The Taw is a thought more leisurely than most Devon rivers after passing Eggesford, where the late Lord Portsmouth a generation or two ago maintained so great a name among the gentry of the West. It swishes fast round gravelly bends into large eddying pools where in their season the salmon and peal lie. It runs in smoother fashion along broad reaches between red crumbly banks comparatively free from timber, and fringed by verdant meadows where the red cattle of North Devon supply the inevitable complement to every Devon landscape. At Portsmouth Arms comes pouring in with strong and lusty current the first contribution from Exmoor, to wit, the Mole, or Bray, whichever you like at this point, but the Bray where it rises far away in a deep Exmoor gorge behind the village of Challacombe.

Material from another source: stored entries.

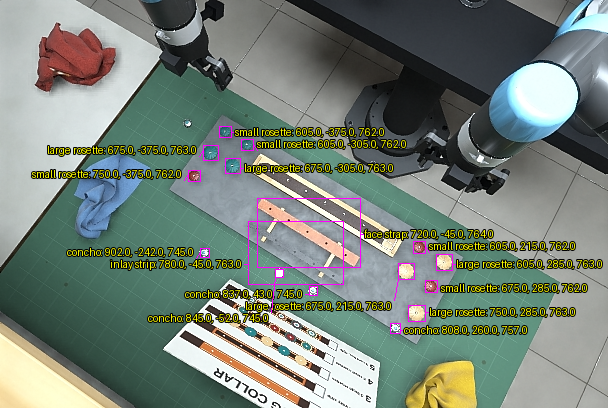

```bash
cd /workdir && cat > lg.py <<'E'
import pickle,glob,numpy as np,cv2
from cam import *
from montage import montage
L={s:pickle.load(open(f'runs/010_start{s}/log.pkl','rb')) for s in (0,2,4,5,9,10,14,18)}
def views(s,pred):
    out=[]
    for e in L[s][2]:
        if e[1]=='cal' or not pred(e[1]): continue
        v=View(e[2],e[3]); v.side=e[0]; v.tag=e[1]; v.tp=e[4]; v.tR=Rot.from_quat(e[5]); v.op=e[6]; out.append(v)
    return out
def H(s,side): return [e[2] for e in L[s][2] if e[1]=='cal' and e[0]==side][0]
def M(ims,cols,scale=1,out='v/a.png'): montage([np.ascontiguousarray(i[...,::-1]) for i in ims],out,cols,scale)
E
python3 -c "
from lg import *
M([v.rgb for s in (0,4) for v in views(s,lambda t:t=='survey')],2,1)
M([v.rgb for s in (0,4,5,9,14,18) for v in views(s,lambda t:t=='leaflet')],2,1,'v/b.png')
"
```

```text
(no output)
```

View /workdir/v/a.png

And still the Bray as it burrows for miles along the skirts of the moor through hanging woods of oak, and under ivy-covered bridges hugging the base of rounded hills on whose summits pony-riding farmers dwell in slate-roofed, windy homesteads, with one eye on the Exmoor slopes where their sheep graze, and the other on the narrow ribbon-like meadows where they cut their hay: men knowing in the ways of stag or fox or hare, and ready to mount their little shaggy cobs at the first note of the horn which sounded so often, and still, no doubt, sounds upon the banks of the Bray. Such at least was this beautiful valley in the days of my youth, that golden period in which Heaven knows one needs no poet to tell one a glory shone upon wood and stream of a kind that shines no more. Scores of my readers will have abiding with them some such river:

“That ran to soothe their youthful dreams,
Whose banks and streams appear more bright
Than other banks and other streams.”

So of the Bray, and there is nothing more to be said unless to record that it flows through Castle Hill, where the noble House of Fortescue represents probably the widest possessions and the most abiding influence in North Devon, and that it spends its last hours among the pleasant woods and meadows of Kings Nympton.

Of Barnstaple and Bideford, lying at the mouth of the Torr and Torridge respectively, it is impossible to say anything worth having in a paragraph. They belong to the sea-rovers and their story, which the reader of Westward Ho! at any rate—and who has not read it?—knows something of.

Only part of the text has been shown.